M: Absolutely! Frugality is one our central principles. It makes our ideas more easily implementable and realistic so they don’t just stay as research but actually become a product. Also, from more of a global health perspective, it means that we can roll it out to developing countries who would otherwise not be able to afford it. So going back to this app, we are hoping to expand it to India, with the help of one of our international collaborators there. This will mean testing it on 200 children and really seeing whether it can effectively be rolled out on a wide scale and in settings and cultures different to the UK.

K: Have you done any other international work in settings outside the NHS?

M:Not yet, but it’s certainly an area that we want to expand in the future. At the moment, we’ve just been working inside the British system because this is where we are based and what we know. But, by making our designs cheap, simple and scalable, we hope this will make them more feasible business models that can be expanded abroad more easily. And I think that is what sets us apart from other research centres looking at healthcare design: we want to, at the end of the day, create an actual marketable product as opposed to just a research project that never goes beyond the early stages.

This means we think a lot about how to make our ideas implementable and we also work closely with business people to advance our designs into viable creations.

It’s probably best to think of us as a collection of healthcare design startups with the unique benefit of being closely linked to a hospital.

Most people at the RCA actually have a background in engineering

K: And how has it been working on healthcare design as someone who trained at RCA? Does it have some unique challenges that you weren’t expecting?

M: First of all, a common misconception about the RCA is that it is all fine art. Around 80% is design and in fact everyone here has some kind of background in engineering or industrial design. In terms of working in healthcare, I’ve been working in the field for the past ten years but it certainly does have its own problems. There’s a lot of bureaucracy and regulation and this makes progress difficult. Being embedded in the hospital does help on this front as this streamlines the process somewhat. This is one of the reasons we don’t deal with surgical instruments.

Another problem with hospitals is that, because of their organisation, it’s really difficult to bring in widespread change. They aren’t like a supermarket chain where each individual shop has the same format so changes can very easily be implemented across the board. A hospital’s more like a collection of little corner shops, each one slightly different, each with a different managerial structure that needs to be approached separately. This is what wards are like let alone hospitals, trusts and the NHS as a whole so you can imagine some of the problems faced when trying to bring change.

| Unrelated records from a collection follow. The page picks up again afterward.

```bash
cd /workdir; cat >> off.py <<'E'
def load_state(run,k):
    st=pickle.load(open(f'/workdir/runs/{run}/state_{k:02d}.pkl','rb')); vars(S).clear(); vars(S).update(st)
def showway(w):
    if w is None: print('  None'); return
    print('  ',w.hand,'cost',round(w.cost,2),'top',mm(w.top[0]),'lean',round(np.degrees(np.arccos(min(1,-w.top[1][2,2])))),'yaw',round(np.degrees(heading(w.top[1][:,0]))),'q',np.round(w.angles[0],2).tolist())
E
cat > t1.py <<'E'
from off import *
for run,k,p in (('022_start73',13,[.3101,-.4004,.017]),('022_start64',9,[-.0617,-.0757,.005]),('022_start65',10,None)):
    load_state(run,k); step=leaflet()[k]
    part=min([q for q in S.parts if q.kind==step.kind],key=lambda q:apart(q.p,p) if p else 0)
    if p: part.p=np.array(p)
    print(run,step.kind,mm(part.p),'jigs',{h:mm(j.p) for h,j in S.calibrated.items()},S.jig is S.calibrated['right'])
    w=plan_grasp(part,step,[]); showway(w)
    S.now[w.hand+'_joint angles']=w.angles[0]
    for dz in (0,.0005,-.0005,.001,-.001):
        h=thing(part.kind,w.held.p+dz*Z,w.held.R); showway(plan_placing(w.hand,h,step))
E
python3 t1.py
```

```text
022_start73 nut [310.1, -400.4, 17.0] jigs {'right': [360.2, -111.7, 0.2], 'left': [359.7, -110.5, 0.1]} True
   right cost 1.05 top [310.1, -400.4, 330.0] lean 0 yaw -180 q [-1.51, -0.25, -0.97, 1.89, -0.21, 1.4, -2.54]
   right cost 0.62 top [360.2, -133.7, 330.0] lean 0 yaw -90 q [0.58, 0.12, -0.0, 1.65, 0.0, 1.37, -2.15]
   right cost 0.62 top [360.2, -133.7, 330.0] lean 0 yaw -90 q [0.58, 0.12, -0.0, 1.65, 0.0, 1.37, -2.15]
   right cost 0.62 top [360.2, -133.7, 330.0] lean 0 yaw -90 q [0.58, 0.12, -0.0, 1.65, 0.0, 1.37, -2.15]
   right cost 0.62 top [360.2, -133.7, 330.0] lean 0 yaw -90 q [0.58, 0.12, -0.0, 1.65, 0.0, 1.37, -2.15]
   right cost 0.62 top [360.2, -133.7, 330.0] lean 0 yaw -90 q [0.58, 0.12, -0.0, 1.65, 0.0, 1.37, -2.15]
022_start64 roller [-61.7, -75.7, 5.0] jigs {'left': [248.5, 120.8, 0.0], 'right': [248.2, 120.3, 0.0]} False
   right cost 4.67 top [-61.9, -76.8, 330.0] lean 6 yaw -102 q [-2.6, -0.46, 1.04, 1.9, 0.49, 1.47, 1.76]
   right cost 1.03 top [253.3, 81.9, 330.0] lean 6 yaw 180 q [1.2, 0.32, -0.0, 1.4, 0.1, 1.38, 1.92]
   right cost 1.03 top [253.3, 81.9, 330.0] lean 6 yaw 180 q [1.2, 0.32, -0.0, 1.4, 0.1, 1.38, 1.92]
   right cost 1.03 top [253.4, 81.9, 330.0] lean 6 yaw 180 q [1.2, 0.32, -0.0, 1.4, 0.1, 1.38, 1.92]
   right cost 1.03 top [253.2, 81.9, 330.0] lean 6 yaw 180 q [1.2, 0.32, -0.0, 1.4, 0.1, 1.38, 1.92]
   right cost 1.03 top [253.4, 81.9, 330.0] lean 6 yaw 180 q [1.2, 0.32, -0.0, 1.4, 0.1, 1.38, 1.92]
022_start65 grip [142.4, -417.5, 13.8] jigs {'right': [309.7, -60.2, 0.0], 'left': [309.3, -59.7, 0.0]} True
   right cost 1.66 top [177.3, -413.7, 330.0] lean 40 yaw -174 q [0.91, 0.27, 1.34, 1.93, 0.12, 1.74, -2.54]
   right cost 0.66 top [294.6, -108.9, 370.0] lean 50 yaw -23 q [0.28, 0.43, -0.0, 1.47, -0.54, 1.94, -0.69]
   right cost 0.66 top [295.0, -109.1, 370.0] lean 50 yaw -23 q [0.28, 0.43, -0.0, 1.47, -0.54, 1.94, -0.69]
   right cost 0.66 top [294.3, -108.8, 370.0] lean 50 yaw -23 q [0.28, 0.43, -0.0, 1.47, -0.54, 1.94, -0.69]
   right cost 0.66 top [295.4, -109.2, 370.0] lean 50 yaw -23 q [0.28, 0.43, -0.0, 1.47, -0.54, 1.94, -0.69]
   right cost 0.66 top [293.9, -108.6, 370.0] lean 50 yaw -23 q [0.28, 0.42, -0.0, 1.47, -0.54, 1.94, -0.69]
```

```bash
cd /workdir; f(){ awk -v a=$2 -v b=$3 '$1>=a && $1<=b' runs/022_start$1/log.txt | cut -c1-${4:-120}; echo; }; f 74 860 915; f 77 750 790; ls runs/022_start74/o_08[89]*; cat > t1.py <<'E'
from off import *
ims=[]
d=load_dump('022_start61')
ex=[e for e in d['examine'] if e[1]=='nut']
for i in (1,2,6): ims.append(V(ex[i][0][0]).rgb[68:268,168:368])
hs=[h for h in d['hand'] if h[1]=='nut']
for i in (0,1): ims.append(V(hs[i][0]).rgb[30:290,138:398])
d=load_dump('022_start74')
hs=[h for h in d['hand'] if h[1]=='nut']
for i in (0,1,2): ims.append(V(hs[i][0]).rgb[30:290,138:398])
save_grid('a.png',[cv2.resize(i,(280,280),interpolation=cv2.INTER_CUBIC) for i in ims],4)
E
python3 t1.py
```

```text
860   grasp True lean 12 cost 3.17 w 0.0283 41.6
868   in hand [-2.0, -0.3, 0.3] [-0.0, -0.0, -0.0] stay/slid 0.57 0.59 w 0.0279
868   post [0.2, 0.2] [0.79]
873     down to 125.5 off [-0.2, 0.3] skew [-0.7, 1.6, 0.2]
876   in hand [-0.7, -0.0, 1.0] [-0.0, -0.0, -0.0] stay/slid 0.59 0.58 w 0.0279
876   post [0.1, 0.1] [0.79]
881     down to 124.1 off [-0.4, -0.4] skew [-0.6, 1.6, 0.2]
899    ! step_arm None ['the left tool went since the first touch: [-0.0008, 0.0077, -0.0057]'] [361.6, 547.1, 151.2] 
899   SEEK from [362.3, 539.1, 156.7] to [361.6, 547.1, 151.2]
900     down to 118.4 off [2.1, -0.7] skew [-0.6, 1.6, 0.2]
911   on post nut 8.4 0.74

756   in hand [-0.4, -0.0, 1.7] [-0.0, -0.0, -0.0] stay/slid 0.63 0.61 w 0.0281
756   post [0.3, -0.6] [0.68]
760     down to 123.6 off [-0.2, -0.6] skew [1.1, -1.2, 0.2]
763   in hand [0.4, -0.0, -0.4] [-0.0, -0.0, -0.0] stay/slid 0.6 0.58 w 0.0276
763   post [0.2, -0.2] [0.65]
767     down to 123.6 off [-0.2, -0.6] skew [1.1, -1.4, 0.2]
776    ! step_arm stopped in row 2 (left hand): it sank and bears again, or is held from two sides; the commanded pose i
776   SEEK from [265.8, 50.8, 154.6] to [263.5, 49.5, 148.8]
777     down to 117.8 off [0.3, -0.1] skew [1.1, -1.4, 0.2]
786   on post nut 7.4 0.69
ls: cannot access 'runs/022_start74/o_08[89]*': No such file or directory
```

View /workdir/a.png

K: Finally, I wanted to ask you a little bit about the future and what you think it holds for HELIX. You talked briefly about wanting a greater international focus to HELIX, are there any other plans you have for the centre?

M: That’s definitely a key part of what we want to be doing as we go forward. If you look at the Mayo Clinic’s Center for Innovation in the US, they do a similar thing to us but mostly focus on creating designs for their own clinic so I feel being part of IGHI with its global perspective means we are doing something new. When I visited there five years ago, they were as small as we are currently but now employ around 30 designers. So I’m optimistic for the future! Also, as we roll out our products and earn some money, we’re hoping to become more financially self-sufficient so we don’t have to rely on outside funding. I think this will be a key step for us and hopefully help drive even more design innovation. So it’s an exciting time at the moment in the centre with a lot of change ahead!